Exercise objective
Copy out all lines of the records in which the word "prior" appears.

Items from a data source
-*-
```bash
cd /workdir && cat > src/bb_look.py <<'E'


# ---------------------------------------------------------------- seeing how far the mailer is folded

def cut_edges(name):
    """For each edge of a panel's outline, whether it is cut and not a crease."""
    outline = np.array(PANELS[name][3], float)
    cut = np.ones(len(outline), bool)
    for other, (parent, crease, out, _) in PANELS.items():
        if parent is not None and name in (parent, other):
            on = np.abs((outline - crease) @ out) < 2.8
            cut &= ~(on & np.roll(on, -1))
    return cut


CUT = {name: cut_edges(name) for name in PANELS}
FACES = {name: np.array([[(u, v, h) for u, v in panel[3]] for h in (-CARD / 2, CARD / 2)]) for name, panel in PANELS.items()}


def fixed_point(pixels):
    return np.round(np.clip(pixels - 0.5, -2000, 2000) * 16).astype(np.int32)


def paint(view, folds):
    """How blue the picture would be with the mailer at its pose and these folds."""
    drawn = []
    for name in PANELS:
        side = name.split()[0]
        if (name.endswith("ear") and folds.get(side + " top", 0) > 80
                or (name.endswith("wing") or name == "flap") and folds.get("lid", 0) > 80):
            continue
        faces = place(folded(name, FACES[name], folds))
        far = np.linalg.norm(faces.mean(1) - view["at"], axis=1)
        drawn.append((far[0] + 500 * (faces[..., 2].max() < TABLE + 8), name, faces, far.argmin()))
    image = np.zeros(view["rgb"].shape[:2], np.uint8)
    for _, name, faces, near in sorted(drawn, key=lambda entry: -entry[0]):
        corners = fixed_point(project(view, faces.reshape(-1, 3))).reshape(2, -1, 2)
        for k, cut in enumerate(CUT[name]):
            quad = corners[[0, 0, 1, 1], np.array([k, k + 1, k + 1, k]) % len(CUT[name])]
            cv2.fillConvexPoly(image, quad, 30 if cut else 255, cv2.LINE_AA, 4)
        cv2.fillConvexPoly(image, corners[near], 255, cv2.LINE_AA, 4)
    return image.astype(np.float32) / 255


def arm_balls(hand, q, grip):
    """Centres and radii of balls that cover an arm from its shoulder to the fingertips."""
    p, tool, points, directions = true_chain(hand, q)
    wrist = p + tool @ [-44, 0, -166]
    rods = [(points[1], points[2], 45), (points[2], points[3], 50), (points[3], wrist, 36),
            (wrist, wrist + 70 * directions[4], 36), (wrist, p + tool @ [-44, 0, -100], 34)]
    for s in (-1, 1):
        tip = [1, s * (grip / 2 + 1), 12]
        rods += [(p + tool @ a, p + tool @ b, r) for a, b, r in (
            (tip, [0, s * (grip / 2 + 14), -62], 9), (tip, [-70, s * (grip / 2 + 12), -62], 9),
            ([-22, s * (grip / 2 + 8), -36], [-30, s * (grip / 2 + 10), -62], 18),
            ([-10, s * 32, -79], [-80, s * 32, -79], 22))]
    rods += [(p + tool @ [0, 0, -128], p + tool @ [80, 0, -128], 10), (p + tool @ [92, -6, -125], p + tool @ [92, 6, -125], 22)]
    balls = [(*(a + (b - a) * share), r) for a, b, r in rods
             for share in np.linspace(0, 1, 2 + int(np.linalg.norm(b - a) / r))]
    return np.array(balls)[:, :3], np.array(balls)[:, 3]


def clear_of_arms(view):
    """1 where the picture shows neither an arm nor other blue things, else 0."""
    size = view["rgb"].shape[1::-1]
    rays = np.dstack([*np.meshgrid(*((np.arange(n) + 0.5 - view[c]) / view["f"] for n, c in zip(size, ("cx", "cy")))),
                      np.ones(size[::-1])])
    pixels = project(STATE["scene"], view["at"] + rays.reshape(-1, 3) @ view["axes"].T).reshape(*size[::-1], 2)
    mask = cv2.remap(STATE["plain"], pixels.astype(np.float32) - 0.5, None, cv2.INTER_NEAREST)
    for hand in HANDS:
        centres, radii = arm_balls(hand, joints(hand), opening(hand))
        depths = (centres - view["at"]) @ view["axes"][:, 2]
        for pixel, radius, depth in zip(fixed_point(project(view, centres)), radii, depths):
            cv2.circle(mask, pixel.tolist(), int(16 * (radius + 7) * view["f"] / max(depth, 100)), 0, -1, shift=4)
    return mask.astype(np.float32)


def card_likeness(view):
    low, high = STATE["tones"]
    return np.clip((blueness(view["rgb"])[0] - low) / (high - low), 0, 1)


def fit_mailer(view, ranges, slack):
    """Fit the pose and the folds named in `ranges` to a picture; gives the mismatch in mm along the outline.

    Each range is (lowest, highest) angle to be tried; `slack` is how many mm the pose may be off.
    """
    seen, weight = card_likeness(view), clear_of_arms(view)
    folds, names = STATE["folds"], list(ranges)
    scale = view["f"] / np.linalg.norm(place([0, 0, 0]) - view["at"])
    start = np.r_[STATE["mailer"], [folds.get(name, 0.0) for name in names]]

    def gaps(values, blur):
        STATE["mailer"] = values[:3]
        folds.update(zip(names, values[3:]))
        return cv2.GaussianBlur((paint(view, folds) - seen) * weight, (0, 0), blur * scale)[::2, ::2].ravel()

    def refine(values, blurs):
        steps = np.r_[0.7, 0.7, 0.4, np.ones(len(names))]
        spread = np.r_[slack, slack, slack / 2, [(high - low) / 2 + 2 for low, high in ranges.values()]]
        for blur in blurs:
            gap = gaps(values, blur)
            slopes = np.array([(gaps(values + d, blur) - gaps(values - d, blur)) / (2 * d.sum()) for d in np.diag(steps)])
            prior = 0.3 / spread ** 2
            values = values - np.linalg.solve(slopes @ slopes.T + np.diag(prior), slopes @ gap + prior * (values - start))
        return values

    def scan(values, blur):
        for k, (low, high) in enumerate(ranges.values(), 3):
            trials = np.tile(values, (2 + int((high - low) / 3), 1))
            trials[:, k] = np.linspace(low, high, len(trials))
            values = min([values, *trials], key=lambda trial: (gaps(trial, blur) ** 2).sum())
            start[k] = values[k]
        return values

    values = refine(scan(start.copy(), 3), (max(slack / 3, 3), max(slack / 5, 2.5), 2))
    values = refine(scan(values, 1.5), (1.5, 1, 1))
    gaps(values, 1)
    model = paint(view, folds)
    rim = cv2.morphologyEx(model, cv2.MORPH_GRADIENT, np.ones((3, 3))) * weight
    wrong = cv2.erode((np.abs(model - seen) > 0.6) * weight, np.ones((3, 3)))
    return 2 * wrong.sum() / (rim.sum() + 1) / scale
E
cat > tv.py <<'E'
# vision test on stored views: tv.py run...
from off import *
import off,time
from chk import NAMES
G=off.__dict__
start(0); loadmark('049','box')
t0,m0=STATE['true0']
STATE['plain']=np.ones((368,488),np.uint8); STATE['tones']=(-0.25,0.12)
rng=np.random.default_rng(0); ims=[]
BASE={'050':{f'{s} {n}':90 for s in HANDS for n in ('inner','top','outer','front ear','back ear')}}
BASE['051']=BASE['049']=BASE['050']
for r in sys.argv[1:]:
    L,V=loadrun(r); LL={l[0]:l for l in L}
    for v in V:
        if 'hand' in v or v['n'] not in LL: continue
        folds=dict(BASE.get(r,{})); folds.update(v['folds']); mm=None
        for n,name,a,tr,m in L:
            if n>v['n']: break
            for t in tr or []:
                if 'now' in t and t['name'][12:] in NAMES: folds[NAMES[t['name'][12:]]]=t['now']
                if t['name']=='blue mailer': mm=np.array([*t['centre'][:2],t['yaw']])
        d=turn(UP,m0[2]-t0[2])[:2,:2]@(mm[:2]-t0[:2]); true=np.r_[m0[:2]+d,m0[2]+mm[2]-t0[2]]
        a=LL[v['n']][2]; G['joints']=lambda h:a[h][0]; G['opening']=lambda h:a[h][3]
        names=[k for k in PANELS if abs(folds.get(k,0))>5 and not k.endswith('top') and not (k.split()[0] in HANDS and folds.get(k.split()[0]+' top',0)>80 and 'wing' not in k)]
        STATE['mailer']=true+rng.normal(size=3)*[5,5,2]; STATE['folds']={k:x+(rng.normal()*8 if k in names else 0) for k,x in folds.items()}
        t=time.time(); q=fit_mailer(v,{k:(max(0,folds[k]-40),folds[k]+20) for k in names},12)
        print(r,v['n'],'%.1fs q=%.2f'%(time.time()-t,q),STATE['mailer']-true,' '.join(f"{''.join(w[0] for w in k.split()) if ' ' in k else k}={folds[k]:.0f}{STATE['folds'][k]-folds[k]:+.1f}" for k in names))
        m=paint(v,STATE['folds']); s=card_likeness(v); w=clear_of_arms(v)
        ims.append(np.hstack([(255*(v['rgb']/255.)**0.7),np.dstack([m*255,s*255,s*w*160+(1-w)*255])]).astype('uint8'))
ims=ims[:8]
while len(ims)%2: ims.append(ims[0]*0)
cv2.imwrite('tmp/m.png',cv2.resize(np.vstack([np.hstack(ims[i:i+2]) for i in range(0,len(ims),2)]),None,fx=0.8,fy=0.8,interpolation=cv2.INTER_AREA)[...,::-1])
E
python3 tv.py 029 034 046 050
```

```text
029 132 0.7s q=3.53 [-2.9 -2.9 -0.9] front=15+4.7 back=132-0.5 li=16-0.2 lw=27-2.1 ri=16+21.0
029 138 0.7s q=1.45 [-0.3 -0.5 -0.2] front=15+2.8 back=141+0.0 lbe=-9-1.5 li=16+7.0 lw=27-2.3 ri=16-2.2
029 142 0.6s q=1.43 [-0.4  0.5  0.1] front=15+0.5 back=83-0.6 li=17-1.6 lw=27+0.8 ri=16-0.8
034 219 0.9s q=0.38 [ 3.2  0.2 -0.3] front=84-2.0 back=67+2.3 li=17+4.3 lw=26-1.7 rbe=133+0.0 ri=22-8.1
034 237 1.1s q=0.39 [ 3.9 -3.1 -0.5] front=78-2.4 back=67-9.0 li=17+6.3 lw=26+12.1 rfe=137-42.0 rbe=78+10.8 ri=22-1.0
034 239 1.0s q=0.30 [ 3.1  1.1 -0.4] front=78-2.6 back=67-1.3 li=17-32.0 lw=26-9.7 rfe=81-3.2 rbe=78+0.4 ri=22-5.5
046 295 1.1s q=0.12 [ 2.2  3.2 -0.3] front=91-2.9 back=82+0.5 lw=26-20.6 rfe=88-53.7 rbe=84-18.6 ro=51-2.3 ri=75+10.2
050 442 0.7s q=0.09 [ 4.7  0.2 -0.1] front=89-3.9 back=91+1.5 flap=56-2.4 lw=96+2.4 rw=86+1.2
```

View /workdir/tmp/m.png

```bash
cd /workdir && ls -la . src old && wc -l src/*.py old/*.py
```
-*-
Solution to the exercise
            prior = 0.3 / spread ** 2
            values = values - np.linalg.solve(slopes @ slopes.T + np.diag(prior), slopes @ gap + prior * (values - start))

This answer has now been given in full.